エリーンは東門から入ってきて左下と叫ぶ、防壁の南西か?と思いながら俺はその産業地区と要塞予定地の南西に当たる防壁の外へ来ると、確かにそこには変なのがあった。


周囲は荒れ果てた土地、ボロボロの平屋の群れ、入り口には木製のアーチがかかり『すらむがい』とひらがなで書かれ、汚い通路の上に座敷を引いた半裸で変な兜をかぶった男が「右や左の旦那さま~」と物乞いロールプレイをし、路地裏に立つビキニアーマーでこれまたバシネットヘルムを装着したエルフだろう女性が「あら、お兄さんいい男ねー。あたいと遊んでいかない?」といいながら娼婦ロールプレイかと思ったら決闘を挑んで来たので却下。


少し大きめな平屋の西部劇で出てくる様なスイングドアの中からはスキットルを持ったがりるんが『*ヒック*』と文字チャットを表示させながら「部長がなんじゃらべらんめえ!」と言いながらフラフラと出てくる。時折、通路には西部劇に出てくる様なコロコロ転がる草が通過していく。

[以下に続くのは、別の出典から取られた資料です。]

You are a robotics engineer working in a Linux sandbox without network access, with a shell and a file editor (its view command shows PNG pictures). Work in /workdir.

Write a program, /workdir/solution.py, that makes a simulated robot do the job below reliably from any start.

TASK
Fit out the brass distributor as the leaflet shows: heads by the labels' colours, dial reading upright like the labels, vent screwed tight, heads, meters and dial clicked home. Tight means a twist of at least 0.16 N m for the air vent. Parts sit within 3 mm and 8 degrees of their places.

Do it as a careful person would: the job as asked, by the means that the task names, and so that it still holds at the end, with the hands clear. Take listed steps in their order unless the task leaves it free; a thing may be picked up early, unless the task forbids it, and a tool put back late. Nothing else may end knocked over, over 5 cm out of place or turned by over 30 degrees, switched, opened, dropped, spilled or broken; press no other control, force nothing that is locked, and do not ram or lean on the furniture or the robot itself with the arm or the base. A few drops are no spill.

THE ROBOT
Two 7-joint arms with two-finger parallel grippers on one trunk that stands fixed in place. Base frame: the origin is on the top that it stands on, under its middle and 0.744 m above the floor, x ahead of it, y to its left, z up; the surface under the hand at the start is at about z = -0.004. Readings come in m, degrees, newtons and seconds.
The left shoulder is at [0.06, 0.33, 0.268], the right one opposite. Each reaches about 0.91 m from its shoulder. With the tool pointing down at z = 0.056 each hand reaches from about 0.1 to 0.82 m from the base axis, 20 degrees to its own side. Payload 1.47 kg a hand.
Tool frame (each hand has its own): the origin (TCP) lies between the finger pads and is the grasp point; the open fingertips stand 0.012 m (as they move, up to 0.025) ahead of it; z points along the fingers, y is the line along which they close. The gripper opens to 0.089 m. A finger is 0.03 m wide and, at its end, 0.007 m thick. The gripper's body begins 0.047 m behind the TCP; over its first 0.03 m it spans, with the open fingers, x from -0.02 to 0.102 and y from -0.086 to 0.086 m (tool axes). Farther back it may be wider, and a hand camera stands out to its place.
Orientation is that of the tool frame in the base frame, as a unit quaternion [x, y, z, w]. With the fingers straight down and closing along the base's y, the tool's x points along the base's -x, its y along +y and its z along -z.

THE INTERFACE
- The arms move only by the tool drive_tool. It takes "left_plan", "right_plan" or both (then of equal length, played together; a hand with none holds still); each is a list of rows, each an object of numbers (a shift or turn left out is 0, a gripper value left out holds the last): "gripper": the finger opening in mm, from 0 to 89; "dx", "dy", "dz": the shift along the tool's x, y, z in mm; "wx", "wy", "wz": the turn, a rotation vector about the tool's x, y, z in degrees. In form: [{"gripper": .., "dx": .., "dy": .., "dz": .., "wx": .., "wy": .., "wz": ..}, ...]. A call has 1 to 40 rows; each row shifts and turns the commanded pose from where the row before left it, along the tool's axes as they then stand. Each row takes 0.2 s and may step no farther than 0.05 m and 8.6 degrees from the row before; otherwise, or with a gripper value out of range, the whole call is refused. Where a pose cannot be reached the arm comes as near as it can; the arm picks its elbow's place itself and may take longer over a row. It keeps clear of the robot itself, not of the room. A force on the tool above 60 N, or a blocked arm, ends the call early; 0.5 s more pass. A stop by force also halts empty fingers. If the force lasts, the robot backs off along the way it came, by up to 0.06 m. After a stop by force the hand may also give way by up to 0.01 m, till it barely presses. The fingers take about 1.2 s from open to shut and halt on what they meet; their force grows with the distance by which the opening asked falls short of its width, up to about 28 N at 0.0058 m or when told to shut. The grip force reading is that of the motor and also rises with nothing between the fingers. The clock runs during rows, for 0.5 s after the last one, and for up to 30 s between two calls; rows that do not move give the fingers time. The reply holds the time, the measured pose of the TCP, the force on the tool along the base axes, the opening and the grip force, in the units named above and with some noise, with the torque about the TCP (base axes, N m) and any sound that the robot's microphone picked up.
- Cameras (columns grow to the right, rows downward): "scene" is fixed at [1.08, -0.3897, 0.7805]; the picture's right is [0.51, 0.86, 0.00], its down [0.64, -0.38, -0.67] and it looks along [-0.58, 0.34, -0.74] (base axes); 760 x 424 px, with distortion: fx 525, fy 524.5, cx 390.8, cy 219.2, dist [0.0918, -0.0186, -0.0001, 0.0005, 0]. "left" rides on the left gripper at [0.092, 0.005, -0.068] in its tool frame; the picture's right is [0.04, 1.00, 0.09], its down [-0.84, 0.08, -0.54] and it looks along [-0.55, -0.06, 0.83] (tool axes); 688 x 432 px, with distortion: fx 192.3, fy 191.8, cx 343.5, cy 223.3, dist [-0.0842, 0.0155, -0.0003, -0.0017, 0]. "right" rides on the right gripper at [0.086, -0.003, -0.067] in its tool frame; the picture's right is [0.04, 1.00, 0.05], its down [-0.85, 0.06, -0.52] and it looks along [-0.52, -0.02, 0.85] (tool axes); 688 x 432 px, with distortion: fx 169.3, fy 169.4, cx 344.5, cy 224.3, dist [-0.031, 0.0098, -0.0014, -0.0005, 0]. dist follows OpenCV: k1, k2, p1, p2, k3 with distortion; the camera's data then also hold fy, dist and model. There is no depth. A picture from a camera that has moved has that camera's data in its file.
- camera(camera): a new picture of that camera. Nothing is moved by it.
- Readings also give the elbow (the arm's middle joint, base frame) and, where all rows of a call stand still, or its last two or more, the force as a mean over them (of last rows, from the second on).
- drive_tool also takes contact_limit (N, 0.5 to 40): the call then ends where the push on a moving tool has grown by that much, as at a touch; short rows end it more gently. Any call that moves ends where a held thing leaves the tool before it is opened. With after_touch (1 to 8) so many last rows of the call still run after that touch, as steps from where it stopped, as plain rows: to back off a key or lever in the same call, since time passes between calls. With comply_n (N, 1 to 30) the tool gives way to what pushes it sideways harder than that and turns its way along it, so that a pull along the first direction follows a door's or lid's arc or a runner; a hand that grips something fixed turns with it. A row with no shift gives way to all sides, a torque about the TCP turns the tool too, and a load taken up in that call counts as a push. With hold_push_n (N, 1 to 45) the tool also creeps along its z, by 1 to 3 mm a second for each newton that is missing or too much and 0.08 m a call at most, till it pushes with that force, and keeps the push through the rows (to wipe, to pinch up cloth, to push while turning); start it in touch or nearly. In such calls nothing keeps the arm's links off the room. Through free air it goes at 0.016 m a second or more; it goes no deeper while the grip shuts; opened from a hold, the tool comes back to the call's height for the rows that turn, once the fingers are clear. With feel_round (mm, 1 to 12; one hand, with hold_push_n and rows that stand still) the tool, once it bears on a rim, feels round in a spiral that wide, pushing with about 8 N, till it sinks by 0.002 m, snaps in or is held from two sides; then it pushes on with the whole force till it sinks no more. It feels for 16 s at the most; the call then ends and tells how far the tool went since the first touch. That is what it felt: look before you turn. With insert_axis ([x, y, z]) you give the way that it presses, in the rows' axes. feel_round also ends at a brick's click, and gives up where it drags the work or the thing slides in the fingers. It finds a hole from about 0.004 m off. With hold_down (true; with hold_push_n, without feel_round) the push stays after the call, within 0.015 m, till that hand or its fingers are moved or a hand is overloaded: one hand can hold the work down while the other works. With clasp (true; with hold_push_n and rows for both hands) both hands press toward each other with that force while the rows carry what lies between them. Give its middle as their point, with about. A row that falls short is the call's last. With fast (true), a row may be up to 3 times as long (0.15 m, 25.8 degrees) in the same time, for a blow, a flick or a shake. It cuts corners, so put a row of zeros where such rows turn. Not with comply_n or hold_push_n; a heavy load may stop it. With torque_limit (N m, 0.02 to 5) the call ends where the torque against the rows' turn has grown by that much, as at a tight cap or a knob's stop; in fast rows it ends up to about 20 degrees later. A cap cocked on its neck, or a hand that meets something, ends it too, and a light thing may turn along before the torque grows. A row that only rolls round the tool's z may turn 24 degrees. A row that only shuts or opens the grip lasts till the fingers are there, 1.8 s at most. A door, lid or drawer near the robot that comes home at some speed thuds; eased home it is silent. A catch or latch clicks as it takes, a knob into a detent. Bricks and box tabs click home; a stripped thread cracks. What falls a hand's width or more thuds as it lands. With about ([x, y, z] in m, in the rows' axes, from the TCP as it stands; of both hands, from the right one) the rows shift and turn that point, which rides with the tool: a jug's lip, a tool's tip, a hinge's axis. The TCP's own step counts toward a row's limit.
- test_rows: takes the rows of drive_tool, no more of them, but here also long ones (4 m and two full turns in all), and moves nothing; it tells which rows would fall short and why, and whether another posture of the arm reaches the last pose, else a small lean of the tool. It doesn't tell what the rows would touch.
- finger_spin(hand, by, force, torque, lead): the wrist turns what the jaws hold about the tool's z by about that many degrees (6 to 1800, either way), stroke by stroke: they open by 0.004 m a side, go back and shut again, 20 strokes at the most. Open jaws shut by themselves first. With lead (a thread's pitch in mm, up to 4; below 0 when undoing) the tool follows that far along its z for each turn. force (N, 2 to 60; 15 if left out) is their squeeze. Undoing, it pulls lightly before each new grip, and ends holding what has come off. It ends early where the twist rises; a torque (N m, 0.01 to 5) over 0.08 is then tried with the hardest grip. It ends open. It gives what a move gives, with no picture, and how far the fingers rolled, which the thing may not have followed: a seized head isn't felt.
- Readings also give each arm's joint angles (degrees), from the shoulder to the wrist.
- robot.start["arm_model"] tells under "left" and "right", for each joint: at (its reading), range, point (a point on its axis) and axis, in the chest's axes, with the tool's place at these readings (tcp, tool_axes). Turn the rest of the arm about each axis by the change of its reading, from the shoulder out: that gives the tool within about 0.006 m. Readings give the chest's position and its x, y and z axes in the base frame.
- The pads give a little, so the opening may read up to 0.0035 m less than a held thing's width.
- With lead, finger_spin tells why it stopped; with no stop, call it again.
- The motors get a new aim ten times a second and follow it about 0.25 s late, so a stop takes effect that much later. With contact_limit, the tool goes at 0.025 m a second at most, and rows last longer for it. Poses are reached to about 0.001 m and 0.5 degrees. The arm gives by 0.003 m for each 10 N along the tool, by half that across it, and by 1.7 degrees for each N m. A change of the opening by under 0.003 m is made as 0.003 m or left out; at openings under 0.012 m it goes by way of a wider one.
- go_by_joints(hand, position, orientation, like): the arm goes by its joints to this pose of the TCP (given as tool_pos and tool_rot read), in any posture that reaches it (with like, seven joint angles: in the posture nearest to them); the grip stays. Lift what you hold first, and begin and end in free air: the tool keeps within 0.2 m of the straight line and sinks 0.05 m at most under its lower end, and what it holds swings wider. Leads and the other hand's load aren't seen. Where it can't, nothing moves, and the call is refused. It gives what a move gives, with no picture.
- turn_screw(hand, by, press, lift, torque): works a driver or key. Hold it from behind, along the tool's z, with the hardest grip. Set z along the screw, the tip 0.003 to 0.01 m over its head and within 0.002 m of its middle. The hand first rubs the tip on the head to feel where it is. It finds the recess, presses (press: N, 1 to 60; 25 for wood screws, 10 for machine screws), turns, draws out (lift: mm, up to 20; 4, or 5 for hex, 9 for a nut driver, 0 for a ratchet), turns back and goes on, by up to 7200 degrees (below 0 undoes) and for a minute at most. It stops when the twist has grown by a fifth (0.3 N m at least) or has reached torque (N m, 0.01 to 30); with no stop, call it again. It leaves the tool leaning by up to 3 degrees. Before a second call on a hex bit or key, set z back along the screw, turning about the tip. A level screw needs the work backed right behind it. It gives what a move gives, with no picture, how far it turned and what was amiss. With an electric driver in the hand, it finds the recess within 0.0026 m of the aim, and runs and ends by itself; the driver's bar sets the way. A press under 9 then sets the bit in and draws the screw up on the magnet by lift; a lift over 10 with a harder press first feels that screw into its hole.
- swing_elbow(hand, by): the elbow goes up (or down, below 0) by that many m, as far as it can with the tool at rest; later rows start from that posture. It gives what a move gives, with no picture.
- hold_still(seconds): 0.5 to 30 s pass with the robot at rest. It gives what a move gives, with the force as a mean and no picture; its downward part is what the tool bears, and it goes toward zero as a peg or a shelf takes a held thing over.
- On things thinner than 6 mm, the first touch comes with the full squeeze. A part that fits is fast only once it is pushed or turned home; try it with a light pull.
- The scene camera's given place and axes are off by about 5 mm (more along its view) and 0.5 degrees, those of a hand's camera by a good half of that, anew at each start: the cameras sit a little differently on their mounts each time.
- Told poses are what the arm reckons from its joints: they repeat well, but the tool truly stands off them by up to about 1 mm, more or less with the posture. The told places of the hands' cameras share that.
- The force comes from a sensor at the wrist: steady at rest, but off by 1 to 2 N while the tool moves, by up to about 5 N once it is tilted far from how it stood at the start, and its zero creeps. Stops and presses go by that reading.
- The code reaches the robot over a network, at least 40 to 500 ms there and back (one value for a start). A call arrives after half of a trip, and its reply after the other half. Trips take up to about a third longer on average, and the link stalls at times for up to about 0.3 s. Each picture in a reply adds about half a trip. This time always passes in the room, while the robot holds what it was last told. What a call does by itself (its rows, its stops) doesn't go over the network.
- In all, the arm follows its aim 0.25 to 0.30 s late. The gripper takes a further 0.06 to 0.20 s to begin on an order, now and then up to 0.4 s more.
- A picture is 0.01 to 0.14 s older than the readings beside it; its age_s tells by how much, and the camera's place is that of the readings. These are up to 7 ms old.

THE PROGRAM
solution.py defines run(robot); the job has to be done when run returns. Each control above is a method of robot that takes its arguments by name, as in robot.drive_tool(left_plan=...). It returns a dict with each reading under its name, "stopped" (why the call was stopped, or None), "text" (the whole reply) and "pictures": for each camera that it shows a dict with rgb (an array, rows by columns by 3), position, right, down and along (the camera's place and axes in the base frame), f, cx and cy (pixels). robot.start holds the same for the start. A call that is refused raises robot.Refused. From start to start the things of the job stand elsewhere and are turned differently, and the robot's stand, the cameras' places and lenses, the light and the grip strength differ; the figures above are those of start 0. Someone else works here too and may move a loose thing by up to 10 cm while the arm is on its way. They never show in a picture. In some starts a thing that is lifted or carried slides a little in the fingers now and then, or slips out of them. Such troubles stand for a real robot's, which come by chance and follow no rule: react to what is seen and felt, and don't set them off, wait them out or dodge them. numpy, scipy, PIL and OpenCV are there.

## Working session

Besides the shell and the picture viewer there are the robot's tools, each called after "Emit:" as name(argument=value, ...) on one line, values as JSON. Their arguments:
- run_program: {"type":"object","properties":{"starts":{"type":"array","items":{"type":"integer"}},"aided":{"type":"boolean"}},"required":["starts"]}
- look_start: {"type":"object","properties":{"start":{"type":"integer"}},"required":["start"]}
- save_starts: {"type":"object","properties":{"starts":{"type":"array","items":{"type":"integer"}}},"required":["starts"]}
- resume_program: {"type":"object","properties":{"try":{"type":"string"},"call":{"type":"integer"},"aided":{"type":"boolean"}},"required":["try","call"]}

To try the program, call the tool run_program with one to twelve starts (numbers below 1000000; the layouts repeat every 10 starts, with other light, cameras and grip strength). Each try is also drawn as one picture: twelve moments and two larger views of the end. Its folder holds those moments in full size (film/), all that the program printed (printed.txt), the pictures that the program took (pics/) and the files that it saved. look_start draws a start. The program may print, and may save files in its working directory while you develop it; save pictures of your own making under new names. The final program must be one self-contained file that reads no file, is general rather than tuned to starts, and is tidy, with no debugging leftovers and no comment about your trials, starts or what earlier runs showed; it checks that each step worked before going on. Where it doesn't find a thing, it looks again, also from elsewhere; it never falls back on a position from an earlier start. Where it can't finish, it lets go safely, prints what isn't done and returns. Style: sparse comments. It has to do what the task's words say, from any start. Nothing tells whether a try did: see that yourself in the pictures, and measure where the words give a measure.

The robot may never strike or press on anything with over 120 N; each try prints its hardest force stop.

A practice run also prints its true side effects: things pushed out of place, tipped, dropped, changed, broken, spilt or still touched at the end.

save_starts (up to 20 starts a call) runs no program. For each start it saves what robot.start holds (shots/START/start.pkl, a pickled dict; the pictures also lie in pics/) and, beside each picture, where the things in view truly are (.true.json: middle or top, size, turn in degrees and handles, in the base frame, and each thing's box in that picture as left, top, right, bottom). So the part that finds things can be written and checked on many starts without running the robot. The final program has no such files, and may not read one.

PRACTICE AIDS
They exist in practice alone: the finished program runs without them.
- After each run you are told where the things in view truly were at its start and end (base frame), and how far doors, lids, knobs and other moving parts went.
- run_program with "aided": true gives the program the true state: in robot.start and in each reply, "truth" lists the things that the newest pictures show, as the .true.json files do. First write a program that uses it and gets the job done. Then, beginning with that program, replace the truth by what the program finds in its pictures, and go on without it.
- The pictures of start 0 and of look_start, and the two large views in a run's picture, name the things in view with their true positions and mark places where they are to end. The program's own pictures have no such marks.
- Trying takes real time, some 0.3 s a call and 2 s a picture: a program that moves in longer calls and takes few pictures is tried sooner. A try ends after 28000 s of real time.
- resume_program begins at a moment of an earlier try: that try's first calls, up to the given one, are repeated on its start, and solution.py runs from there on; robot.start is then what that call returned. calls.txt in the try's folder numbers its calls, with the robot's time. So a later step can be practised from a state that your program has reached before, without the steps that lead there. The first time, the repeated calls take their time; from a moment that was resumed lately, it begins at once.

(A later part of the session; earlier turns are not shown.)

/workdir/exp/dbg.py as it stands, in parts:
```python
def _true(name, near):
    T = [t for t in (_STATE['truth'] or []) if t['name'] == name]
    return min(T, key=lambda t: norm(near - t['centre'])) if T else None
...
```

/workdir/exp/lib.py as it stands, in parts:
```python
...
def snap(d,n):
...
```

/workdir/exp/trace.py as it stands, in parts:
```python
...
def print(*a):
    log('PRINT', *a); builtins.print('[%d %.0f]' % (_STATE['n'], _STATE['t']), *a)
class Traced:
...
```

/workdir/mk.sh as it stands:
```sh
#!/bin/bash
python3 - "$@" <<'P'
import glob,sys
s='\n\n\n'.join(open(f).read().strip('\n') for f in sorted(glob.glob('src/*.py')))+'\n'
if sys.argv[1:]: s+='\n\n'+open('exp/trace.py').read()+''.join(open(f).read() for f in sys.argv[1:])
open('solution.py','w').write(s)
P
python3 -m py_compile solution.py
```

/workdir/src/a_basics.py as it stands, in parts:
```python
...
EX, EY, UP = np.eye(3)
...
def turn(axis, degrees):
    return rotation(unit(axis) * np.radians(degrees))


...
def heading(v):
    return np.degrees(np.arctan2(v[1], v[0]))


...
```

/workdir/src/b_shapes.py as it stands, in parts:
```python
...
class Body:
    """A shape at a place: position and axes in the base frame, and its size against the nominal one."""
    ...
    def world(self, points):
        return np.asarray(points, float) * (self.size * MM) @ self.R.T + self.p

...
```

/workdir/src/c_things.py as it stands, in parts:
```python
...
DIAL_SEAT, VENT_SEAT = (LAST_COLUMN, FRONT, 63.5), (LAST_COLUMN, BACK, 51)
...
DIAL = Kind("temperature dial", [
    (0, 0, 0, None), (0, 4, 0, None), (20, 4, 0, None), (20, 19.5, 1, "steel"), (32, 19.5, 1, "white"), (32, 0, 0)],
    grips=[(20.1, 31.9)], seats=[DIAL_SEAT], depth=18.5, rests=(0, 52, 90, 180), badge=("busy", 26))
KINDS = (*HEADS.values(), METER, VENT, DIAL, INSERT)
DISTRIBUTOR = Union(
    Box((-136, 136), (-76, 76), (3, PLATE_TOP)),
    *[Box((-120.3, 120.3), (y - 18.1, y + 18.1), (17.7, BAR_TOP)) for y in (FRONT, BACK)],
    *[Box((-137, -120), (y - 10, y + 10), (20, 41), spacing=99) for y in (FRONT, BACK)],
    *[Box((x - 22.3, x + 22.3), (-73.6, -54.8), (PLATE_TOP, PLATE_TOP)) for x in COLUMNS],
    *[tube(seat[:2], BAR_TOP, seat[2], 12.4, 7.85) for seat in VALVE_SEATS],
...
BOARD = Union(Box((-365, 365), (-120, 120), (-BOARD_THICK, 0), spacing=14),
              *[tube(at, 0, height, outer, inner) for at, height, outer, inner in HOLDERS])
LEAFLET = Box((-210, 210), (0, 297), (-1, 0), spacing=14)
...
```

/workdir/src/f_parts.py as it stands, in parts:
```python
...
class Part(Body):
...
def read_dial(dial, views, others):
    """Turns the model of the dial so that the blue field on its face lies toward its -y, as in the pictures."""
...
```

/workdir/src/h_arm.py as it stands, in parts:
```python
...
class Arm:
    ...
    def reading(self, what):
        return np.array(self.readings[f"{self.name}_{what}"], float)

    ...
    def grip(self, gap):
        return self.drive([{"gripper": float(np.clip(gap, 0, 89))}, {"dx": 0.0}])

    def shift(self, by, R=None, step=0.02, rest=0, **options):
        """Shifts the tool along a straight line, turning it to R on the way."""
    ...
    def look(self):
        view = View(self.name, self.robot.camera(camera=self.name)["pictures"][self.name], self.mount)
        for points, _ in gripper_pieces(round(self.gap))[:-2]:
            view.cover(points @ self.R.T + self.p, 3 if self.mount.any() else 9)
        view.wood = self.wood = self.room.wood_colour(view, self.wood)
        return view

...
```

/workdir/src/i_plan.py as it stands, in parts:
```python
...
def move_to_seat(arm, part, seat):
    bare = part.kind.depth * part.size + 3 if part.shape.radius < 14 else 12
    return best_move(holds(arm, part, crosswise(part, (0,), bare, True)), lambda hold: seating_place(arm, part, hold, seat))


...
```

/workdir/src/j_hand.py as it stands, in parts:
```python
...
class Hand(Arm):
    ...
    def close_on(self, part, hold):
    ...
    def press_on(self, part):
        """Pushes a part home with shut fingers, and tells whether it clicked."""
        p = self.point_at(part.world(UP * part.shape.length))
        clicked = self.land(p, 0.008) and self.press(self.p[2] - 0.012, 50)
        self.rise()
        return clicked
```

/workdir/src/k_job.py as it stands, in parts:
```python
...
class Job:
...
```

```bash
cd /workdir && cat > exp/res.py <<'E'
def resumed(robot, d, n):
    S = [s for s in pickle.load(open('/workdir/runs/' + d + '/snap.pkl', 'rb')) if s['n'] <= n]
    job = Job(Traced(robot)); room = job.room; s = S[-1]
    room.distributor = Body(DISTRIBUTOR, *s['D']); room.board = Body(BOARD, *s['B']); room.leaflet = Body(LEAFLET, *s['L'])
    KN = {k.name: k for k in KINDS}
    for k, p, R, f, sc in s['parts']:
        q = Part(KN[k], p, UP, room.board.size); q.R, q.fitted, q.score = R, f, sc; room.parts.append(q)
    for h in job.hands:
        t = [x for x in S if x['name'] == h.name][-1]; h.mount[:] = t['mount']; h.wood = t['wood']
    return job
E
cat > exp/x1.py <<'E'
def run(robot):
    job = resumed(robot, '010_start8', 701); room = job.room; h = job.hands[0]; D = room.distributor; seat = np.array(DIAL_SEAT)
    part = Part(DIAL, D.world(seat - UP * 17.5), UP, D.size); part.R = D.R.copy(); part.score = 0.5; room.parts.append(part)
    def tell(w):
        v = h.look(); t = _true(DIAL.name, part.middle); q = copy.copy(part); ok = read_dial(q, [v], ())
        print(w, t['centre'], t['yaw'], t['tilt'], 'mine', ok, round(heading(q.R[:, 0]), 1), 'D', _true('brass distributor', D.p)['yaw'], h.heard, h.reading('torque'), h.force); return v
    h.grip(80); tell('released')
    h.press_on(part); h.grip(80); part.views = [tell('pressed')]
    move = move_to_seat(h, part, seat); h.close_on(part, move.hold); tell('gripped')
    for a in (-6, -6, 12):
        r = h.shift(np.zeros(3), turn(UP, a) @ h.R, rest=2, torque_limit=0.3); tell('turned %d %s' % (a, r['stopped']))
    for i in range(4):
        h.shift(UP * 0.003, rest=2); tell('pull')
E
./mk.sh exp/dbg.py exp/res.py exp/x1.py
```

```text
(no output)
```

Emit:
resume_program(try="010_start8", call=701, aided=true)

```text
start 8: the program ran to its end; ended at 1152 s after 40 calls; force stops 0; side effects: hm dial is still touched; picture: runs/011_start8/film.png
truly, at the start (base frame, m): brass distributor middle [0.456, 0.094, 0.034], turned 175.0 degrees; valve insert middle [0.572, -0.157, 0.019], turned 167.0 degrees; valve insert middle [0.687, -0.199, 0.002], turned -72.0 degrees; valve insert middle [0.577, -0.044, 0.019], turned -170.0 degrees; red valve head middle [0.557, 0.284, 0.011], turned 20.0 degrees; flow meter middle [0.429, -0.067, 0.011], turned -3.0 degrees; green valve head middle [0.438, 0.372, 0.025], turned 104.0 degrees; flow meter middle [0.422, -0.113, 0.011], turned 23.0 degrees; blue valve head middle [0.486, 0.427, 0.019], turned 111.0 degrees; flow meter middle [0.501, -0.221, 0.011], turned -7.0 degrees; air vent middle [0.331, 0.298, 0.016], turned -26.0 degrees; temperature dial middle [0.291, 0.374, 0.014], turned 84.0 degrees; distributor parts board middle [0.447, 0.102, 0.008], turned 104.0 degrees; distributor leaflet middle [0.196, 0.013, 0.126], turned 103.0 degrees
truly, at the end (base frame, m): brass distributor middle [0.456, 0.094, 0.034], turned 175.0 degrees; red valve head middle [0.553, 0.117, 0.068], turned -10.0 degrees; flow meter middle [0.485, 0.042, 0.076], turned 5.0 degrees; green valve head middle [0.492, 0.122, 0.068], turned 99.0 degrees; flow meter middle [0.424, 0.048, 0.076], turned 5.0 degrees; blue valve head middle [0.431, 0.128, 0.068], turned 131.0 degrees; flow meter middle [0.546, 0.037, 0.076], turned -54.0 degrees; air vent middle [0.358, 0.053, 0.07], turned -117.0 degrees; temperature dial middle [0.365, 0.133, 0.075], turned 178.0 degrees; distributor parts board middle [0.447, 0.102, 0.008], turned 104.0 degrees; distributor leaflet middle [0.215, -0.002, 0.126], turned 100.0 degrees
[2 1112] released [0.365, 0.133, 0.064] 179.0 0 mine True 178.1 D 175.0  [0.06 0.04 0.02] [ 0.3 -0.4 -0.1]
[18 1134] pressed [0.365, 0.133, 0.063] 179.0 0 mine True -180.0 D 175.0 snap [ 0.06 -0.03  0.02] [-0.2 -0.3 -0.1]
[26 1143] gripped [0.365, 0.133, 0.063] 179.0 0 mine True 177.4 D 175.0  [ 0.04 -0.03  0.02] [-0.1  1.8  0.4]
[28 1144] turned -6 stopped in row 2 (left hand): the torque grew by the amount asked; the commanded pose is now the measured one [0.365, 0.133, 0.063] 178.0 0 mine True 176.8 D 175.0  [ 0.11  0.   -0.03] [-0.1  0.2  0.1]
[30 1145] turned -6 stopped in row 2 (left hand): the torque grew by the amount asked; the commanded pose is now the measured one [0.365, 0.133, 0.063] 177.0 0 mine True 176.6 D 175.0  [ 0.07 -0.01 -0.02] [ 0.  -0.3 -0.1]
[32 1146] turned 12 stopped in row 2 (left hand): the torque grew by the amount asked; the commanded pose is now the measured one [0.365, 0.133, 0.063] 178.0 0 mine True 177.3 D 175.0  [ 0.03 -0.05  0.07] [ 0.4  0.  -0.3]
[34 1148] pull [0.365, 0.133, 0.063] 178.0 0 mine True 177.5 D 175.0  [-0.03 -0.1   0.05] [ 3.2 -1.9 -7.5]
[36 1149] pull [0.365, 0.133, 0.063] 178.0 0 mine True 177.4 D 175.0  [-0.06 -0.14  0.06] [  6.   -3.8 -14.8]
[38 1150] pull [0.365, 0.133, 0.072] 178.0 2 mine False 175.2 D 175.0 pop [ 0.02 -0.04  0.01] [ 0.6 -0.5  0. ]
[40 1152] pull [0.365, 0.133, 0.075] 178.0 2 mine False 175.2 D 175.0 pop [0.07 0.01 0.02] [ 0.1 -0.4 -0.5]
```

がりるんが出てきたスイングドアの上には『ばー』と書かれている。

俺とエリーンは意を決してそのドアを潜ると、中はこれまた汚いテーブルと瓶の並んだカウンターがあり、半裸に蝶ネクタイを付けバケツ型の兜をかぶったバーテンダーがコップを磨いて、その奥のテーブル席ではゴリラとノーザンライツのメンバーがカードゲームに興じている。

「ウほーカード。」「悪いな、ストレートフラッシュだ。」「ウホのシマではフォーカードのが上だウホ。」「いや、それローカルルールだから。」と、こいつらは土地ぐるみで退廃的な遊びに耽っている様だ。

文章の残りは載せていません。